Building a Brokerage Tech Strategy for 2025: What 100+ Leaders Told Us to Fix
Two years of survey data. One roadmap. Here is the 2025 tech strategy for brokerages that want to stop wasting money.

Last year we published a strategy roadmap based on our first year of survey data. It was built from what 92 brokerage leaders told us about their technology, their concerns, and their operations. The advice was straightforward: audit your stack, find out what agents actually use, invest in the back office, and measure technology by outcomes.
One year later, we have a second full year of data. Over 100 leaders participated in the 2024 State of Real Estate Brokerage Technology Survey, conducted by TotalBrokerage in collaboration with T3 Sixty.
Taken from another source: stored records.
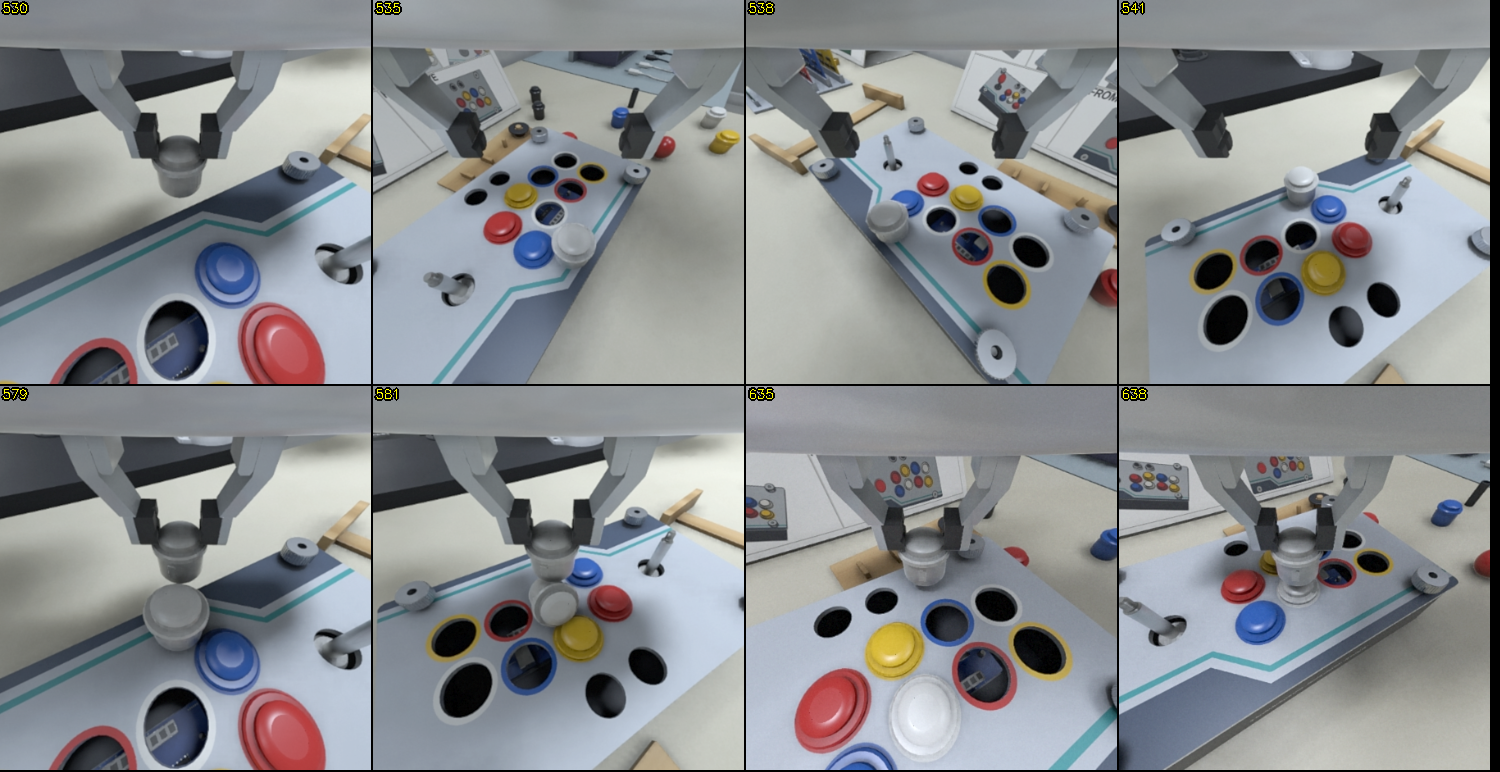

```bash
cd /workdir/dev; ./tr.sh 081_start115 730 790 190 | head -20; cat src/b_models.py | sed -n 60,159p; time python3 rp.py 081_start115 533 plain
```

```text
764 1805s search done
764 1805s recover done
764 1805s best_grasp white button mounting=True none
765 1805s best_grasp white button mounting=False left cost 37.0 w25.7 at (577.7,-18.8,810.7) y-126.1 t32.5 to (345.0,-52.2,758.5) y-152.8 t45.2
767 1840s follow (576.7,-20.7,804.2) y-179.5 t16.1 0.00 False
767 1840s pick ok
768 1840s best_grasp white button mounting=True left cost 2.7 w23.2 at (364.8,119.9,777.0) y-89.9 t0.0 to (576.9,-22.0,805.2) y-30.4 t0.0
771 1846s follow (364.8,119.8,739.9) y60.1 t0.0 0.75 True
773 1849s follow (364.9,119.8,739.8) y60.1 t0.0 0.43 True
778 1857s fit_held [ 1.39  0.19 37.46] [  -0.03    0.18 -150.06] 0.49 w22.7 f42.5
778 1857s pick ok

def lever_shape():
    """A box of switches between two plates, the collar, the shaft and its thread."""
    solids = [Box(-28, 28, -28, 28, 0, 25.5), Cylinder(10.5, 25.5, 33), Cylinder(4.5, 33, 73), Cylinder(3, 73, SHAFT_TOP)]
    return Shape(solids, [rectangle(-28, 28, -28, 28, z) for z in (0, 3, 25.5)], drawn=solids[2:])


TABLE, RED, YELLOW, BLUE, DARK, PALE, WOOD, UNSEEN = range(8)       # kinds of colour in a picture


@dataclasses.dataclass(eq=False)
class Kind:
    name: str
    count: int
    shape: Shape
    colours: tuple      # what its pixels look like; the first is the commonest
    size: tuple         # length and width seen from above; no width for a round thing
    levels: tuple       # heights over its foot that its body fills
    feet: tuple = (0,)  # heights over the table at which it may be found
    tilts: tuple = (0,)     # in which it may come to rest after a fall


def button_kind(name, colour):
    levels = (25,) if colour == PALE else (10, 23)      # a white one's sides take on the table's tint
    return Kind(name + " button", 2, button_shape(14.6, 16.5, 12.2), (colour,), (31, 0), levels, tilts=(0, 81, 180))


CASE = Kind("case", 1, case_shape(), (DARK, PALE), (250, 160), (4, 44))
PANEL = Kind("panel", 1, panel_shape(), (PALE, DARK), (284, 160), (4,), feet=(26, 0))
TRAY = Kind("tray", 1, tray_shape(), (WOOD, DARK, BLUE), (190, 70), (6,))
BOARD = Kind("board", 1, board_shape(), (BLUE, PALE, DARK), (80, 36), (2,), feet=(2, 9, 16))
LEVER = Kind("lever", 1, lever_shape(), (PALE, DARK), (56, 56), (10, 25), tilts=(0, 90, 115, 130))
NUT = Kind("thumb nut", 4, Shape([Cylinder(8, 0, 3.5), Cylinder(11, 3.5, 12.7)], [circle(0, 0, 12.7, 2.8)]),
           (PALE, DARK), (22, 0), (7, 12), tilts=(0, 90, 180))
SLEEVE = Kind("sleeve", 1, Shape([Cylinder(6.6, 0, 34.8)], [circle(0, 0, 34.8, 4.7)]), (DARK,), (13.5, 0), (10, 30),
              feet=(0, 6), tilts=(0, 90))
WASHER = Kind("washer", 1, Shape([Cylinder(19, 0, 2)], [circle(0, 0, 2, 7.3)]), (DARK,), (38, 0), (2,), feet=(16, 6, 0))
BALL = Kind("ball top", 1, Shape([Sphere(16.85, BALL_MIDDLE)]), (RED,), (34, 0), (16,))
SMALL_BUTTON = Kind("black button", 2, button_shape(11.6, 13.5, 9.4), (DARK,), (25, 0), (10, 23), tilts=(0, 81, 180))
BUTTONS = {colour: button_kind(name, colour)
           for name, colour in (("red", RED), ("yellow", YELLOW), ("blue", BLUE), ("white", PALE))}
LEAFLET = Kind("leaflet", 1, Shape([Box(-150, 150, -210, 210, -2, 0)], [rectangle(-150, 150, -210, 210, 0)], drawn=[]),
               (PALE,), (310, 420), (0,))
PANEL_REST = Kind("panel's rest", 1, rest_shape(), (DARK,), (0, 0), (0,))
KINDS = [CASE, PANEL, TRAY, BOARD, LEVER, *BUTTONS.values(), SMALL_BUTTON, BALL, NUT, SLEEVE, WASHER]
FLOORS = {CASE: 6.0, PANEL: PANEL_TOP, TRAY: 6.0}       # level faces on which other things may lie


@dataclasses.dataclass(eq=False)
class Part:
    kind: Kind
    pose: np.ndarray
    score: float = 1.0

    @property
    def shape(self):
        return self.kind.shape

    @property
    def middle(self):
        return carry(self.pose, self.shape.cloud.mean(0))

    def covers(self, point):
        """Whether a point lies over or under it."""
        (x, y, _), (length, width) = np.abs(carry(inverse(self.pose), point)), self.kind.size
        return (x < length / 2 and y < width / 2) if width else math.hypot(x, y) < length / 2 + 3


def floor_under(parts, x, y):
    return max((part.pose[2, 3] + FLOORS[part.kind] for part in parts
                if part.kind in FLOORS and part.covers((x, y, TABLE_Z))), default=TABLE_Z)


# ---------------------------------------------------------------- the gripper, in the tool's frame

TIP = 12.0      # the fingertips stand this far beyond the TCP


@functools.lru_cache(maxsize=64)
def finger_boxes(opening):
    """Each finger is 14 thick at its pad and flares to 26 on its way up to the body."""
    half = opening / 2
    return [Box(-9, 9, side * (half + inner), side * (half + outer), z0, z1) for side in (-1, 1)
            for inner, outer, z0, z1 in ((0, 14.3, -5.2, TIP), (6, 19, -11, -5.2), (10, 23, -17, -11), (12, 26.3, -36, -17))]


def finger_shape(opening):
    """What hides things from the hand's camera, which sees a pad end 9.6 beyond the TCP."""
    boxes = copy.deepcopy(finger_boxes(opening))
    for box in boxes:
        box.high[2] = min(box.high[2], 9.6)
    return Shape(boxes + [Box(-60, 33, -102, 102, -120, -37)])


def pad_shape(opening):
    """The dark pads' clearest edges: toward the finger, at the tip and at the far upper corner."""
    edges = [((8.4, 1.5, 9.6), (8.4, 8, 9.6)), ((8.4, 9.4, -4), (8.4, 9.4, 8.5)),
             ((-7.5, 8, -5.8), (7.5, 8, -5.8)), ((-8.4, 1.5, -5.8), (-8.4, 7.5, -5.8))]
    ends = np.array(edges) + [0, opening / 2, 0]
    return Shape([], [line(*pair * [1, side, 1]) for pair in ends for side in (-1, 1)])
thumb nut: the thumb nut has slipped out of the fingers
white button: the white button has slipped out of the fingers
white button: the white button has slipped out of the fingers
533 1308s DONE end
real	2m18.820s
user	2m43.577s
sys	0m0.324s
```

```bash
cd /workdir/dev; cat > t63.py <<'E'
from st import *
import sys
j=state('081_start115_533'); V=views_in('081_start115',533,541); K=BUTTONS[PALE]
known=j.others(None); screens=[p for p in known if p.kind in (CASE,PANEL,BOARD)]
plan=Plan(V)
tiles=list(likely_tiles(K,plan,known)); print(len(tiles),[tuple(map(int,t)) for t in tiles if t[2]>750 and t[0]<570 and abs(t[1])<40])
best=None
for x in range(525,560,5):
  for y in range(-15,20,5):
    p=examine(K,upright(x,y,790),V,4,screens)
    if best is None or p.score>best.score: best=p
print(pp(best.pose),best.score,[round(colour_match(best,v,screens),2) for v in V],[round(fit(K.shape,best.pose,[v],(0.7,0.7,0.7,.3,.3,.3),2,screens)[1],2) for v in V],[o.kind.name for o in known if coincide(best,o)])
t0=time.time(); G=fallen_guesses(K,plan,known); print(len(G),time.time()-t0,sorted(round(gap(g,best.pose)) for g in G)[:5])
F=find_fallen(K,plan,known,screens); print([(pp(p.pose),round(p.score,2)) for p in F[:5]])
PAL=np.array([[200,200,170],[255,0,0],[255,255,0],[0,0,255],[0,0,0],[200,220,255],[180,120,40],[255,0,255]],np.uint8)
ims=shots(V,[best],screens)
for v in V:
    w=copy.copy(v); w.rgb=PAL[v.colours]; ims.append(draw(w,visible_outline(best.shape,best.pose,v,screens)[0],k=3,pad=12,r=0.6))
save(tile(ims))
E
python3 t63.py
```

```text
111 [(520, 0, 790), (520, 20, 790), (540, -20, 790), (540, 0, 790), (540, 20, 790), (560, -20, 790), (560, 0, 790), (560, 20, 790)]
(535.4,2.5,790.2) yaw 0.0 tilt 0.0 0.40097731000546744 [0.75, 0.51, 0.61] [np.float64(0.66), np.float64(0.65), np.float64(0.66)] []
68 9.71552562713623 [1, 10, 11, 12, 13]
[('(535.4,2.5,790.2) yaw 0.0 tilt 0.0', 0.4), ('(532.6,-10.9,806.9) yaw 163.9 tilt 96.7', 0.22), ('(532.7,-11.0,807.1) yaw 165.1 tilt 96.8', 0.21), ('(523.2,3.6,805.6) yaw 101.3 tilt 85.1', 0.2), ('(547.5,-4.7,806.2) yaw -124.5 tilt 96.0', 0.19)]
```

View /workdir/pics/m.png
Every trend from the first year either continued or got worse. The advice has not changed. The urgency has.
This is the capstone post for the 2024 survey series. It synthesizes two years of findings into one roadmap – five steps that address the problems brokerage leaders keep telling us about.
Two years of data, one consistent picture
Here is the short version of what two years of surveying the top brokerages in the United States produced.
Optimism collapsed. Strong optimism dropped from over 40% in 2023 to approximately 15% in 2024. Nearly 30% of leaders described themselves as somewhat pessimistic, very pessimistic, or uncertain.
Margins replaced rates as the number one concern. In 2023, rising interest rates led at 48.91%. In 2024, reduced profit margins climbed to the top spot. Rates dropped. The problem shifted from a market condition you sit through to an operational problem you can do something about.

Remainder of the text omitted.